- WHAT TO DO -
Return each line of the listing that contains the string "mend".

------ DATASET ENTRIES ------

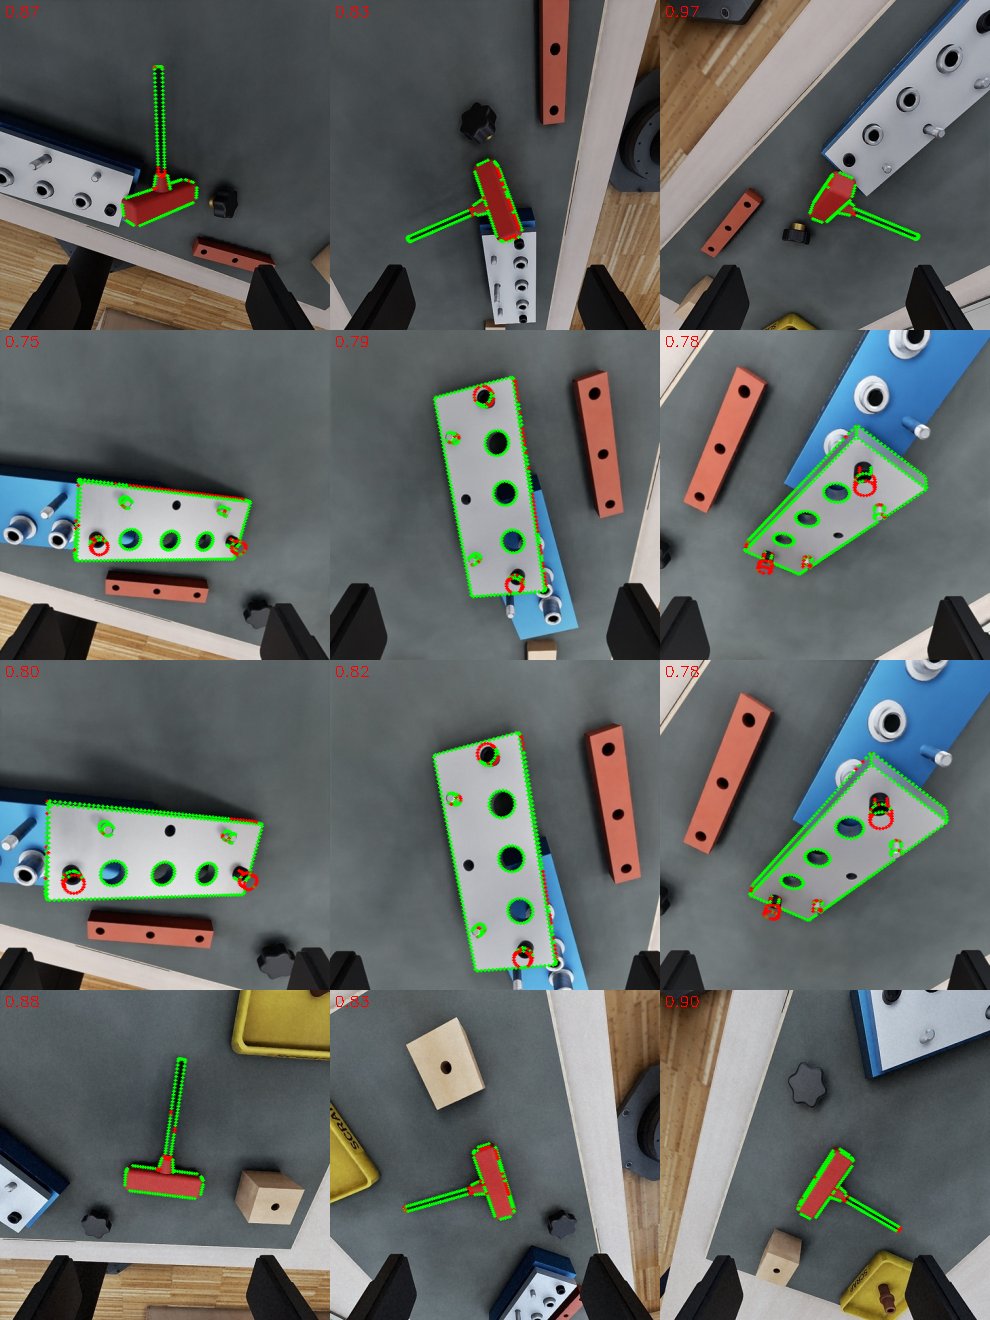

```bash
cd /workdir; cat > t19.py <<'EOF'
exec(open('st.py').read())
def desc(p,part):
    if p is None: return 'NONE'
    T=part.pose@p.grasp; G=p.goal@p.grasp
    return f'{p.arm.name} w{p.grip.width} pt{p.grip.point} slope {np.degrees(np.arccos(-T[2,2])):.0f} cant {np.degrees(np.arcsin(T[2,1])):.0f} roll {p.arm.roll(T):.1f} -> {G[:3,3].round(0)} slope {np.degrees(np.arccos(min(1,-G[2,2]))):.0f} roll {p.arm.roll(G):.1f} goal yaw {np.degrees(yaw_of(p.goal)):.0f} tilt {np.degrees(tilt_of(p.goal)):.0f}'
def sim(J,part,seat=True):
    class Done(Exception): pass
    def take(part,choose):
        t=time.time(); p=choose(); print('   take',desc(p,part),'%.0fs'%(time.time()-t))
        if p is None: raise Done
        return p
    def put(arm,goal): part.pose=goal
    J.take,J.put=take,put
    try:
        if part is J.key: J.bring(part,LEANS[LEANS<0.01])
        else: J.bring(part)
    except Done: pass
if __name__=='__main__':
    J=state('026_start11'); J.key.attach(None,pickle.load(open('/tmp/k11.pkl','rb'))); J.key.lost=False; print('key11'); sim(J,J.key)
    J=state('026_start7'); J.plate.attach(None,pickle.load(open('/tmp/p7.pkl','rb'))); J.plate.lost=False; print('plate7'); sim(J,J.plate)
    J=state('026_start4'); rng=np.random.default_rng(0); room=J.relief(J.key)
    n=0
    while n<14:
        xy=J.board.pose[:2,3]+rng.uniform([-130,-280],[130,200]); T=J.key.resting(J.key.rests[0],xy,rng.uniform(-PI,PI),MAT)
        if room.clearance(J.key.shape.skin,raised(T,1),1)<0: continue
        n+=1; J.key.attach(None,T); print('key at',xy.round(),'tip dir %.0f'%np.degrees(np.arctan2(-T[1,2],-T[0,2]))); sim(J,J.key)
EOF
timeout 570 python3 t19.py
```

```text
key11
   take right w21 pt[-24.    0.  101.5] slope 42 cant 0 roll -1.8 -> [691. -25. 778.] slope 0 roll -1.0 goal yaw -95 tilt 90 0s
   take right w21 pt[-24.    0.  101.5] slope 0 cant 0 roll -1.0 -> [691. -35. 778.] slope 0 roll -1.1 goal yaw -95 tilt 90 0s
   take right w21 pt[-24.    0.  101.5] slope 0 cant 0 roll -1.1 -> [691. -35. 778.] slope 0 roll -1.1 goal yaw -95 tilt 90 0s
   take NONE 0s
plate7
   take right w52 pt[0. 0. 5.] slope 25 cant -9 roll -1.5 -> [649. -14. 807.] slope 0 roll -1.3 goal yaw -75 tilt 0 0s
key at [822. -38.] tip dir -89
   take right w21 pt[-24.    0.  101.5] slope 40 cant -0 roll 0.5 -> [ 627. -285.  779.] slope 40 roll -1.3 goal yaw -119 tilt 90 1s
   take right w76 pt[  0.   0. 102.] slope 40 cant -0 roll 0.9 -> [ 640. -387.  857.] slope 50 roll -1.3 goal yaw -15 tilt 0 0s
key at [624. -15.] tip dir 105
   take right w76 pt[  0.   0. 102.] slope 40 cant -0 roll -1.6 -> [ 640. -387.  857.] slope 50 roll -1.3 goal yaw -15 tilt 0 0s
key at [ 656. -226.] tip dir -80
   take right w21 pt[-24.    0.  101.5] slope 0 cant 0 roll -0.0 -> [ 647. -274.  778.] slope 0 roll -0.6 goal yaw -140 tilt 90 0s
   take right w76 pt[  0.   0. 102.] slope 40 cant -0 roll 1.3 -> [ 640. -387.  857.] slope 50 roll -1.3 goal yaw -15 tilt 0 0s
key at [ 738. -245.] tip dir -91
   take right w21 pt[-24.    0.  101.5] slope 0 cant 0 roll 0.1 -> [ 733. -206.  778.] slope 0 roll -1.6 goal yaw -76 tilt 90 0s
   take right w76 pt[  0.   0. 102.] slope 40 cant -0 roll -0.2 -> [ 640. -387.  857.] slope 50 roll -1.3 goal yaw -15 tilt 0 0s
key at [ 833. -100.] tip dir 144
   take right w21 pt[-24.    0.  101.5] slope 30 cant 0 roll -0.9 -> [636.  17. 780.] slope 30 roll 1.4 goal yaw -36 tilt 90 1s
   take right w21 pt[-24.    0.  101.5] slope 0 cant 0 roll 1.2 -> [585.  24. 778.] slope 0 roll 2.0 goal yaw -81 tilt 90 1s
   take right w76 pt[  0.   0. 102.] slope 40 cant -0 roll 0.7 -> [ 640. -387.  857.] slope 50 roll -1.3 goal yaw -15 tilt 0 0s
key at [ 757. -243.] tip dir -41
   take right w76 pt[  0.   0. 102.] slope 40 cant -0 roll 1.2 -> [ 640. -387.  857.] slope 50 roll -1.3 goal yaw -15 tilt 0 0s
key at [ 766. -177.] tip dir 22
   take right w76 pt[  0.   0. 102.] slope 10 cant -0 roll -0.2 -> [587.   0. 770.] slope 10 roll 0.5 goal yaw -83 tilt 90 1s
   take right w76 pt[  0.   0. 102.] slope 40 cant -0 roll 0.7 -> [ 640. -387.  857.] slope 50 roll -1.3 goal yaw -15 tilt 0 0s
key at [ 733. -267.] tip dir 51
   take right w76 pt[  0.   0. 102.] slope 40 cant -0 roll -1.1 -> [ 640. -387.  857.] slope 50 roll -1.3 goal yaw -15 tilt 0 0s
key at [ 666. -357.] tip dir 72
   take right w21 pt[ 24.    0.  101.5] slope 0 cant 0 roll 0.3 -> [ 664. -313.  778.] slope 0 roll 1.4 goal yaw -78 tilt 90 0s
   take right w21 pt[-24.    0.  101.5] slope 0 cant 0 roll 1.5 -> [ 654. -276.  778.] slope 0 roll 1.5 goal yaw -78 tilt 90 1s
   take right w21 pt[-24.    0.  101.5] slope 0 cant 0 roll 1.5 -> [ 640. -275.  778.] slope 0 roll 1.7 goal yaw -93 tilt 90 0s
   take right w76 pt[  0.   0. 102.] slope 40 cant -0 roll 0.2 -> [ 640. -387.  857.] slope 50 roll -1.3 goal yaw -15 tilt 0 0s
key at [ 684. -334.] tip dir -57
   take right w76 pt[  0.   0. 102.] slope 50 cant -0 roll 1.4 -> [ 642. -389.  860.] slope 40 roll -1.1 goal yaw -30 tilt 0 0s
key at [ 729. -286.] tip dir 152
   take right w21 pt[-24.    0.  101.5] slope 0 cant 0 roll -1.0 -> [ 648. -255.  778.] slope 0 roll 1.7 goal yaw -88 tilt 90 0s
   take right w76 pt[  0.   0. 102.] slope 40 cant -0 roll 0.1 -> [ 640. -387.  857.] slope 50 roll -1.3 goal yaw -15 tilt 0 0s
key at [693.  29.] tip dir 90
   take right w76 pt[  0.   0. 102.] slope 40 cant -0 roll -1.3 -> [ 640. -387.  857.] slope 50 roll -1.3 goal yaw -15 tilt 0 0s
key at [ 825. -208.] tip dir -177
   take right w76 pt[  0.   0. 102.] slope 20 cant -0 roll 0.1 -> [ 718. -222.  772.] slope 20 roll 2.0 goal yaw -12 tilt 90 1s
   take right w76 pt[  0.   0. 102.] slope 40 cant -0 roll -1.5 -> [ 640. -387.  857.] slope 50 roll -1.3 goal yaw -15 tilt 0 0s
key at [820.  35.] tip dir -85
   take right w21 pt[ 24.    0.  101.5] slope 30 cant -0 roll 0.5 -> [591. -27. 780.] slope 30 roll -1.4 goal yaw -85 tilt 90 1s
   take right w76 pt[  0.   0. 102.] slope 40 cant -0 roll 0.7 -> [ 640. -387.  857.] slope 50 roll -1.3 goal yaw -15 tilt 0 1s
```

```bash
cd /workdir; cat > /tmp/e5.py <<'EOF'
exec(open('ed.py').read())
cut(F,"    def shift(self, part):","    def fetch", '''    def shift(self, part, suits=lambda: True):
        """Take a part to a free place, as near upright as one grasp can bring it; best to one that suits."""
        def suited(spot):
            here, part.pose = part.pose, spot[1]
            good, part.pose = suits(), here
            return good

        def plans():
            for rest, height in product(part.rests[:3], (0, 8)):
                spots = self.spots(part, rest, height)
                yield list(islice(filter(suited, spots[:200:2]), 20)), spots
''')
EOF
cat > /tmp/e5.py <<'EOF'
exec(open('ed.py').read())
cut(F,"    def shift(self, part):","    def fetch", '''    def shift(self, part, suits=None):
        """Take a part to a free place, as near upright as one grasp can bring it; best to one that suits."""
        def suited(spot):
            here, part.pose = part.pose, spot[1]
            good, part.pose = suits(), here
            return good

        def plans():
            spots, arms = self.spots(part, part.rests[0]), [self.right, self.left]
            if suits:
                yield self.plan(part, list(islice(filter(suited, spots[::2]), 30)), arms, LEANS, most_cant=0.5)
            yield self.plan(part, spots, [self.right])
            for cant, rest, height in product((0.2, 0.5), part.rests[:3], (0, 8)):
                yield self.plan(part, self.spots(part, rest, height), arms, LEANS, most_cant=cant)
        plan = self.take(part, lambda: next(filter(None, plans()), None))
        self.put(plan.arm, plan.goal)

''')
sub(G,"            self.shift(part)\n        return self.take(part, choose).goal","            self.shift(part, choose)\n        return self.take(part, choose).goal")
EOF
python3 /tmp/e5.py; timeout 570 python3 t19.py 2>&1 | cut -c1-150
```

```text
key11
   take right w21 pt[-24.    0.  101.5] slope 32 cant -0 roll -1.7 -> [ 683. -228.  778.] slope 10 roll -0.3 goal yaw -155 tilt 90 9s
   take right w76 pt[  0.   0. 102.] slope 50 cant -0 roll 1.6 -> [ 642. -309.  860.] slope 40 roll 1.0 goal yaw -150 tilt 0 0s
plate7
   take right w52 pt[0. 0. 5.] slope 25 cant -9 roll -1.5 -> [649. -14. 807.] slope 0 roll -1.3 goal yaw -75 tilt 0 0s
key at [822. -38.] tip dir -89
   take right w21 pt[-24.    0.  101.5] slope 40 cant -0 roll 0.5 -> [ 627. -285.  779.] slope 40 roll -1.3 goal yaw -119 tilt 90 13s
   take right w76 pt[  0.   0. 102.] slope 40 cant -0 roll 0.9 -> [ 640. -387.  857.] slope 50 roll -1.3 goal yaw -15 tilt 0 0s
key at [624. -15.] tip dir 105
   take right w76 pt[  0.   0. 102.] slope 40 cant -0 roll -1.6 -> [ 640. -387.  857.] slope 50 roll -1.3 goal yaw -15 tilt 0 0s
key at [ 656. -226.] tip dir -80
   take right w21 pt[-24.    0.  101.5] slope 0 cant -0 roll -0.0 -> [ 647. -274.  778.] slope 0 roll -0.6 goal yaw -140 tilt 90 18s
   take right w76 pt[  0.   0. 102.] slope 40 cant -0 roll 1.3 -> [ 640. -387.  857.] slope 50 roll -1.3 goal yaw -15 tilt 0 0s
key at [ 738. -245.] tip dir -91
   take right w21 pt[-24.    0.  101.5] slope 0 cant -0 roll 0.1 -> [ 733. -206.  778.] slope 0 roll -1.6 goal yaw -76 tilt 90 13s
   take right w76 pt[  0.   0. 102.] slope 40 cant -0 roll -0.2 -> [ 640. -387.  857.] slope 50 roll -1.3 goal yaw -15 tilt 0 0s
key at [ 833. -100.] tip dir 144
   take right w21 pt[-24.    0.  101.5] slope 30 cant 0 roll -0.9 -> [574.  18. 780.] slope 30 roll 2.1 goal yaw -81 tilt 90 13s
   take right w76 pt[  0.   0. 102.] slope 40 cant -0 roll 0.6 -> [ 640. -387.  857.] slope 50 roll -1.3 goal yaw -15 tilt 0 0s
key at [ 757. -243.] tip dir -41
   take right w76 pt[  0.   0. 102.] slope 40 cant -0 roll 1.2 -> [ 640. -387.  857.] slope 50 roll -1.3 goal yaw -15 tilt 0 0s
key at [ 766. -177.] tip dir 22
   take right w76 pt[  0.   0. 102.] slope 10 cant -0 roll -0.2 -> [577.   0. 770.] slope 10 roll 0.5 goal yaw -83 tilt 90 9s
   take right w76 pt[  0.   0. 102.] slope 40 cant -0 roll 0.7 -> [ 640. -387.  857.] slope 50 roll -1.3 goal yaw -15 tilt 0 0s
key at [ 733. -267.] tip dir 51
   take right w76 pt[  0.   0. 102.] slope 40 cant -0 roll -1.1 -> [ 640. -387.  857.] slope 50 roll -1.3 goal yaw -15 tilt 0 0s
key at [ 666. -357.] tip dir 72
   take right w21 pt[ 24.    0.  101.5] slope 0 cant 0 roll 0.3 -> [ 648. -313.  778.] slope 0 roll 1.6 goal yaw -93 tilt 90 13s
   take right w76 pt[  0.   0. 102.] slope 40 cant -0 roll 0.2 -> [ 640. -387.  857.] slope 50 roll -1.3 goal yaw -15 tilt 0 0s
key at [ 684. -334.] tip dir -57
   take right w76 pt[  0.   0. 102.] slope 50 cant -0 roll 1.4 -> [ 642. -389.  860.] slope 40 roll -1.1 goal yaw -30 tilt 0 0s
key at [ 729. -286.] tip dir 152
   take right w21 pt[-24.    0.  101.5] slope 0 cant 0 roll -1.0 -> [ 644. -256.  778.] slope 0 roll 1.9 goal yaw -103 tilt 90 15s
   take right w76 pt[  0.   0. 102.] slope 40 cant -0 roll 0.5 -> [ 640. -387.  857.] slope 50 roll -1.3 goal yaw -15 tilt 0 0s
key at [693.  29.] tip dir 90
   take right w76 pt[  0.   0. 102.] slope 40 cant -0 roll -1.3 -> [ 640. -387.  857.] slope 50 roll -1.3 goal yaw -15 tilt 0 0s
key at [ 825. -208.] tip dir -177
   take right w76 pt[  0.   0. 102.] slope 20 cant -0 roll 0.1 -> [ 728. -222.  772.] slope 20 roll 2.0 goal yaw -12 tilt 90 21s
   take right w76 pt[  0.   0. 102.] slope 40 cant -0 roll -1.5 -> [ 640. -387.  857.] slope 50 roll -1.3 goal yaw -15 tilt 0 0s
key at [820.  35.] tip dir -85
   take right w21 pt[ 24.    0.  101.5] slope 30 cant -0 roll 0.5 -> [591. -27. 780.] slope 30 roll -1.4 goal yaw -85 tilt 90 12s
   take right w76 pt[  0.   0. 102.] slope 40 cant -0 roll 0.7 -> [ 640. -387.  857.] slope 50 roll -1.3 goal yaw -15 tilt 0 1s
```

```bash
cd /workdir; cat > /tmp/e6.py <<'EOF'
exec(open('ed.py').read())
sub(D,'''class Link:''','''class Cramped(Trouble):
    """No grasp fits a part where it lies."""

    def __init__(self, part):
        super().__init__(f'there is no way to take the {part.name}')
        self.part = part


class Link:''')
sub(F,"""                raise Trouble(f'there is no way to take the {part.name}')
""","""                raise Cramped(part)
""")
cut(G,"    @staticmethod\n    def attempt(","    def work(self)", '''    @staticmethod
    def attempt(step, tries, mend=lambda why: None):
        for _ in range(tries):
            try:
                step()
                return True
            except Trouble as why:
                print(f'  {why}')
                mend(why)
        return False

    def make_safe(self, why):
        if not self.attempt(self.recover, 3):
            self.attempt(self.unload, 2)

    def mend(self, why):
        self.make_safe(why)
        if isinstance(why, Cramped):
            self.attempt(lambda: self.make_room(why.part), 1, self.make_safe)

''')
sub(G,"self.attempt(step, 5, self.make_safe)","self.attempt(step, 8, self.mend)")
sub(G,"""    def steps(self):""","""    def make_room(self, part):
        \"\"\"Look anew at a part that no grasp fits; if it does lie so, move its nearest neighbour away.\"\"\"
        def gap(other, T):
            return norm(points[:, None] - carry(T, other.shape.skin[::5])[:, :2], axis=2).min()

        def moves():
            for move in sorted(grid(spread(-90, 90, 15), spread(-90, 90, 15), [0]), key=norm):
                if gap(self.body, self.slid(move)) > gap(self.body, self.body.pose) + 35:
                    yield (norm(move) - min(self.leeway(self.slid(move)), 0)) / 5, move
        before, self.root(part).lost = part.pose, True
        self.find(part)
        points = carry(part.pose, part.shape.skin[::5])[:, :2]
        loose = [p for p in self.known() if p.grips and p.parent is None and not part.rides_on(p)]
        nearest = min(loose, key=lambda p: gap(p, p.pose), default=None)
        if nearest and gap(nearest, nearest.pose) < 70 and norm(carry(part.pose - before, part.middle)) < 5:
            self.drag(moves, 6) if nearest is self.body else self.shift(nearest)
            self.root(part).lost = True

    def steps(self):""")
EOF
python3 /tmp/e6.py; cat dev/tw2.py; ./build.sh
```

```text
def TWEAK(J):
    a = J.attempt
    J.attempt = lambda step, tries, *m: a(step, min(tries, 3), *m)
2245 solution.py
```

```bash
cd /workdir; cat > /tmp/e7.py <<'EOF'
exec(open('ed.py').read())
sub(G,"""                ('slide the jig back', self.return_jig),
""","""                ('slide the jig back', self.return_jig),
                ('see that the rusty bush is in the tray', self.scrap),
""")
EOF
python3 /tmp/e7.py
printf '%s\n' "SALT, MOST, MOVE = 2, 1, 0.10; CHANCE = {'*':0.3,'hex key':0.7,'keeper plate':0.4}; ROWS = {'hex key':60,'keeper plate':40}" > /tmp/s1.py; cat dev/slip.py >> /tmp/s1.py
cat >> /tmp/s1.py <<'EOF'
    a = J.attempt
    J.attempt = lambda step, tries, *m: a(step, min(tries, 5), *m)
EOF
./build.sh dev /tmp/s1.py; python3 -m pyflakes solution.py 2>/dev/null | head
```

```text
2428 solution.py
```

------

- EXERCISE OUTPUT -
    def attempt(step, tries, mend=lambda why: None):
                mend(why)
    def mend(self, why):
sub(G,"self.attempt(step, 5, self.make_safe)","self.attempt(step, 8, self.mend)")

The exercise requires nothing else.